In the present study, we examined the anxiolytic and antidepressant effects of the mixture of alpha- and beta-Amyrin (AMY), pentacyclic triterpenes isolated from the stem bark resin of Protium heptaphyllum. These effects of AMY were demonstrated by the open-field, elevated-plus-maze, rota rod, forced swimming, and pentobarbital-induced sleeping time tests, in mice. In the open-field test, AMY at the doses of 10, 25 and 50 mg/kg, after intraperitoneal or oral administrations, significantly decreased the number of crossings, grooming, and rearing. All these effects were reversed by the pre-treatment with flumazenil (2.5 mg/kg, i.p.), similarly to those observed with diazepam used as a positive standard. In the elevated-plus-maze test, AMY increased the time of permanence and the number of entrances in the open arms. On the contrary, the time of permanence and the number of entrances in the closed arms were decreased. All these effects were also completely reversed by flumazenil, an antagonist of benzodiazepine receptors. In the pentobarbital-induced sleeping time test, AMY at the same doses significantly increased the animals sleeping time duration. In the rota rod test, AMY did not alter motor coordination and, thus, was devoid of effects, as related to controls. Since AMY, at the doses of 10 and 25 mg/kg, showed a sedative effect in the open field test, lower doses (2.5 and 5.0 mg/kg) were used in the forced swimming test, producing a decrease in the immobility time, similarly to that of imipramine, the positive control. The effect of AMI was greater when it was administered 15 min after imipramine (10 mg/kg). However, the antidepressant AMY effects were not altered by the previous administration of paroxetine, a selective blocker of serotonin uptake. In addition, AMY effects in the forced swimming test were totally blocked by reserpine pretreatment, a drug known to induce depletion of biogenic amines. In conclusion, the present work evidenced sedative and anxiolytic effects of AMY that might involve an action on benzodiazepine-type receptors, and also an antidepressant effect where noradrenergic mechanisms will probably play a role.
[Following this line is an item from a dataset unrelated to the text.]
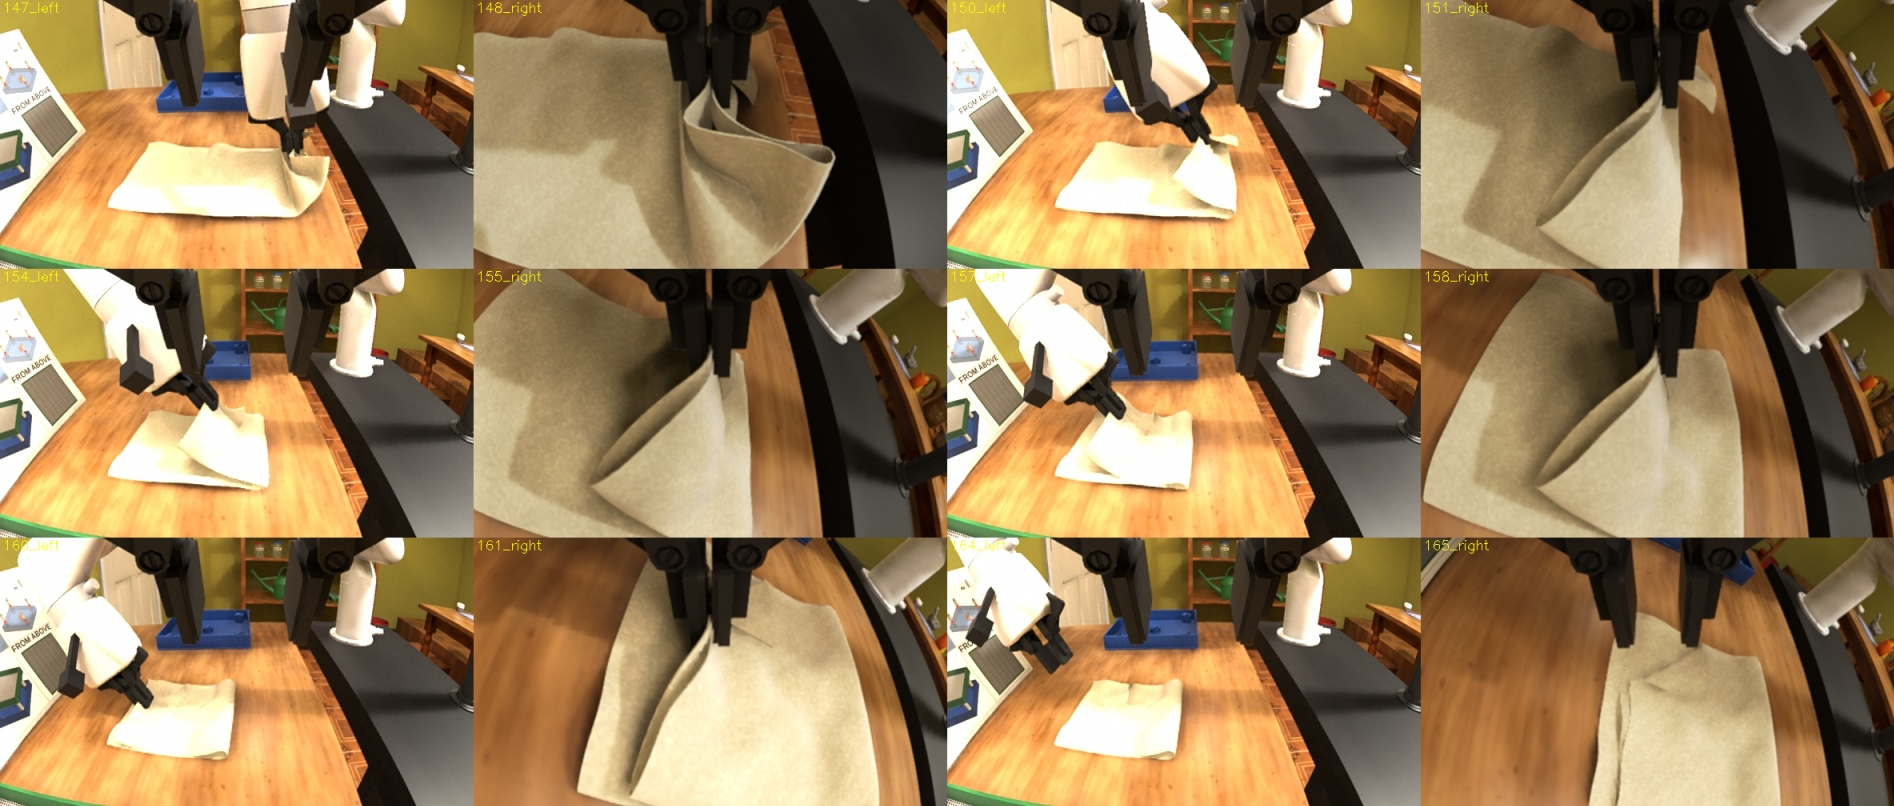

Positive effects of beta-amyrin on pentobarbital-induced sleep in mice via GABAergic neurotransmitter system.[Pubmed:26026786]
Behav Brain Res. 2015 Sep 15;291:232-236.
Sleep loss, insomnia, is considered a sign of imbalance of physiological rhythm, which can be used as pre-clinic diagnosis of various neuropsychiatric disorders. The aim of the present study is to understand the pharmacological actions of alpha- or beta-Amyrin, natural triterpene compound, on the sleep in mice. To analyze the sleeping behavior, we used the well-known pentobarbital-induced sleeping model after single administration of either alpha- or beta-Amyrin. The sleeping onset time was remarkably decreased and duration was prolonged by beta-Amyrin (1, 3, or 10mg/kg) but not by alpha-amyrin (1, 3, or 10mg/kg). These effects were significantly blocked by GABAA receptor antagonist, bicuculline. Moreover, beta-Amyrin increased brain GABA level compared to the vehicle administration. Overall, the present study suggests that beta-Amyrin would enhance the total sleeping behavior in pentobarbital-induced sleeping model via the activation of GABAergic neurotransmitter system through GABA content in the brain.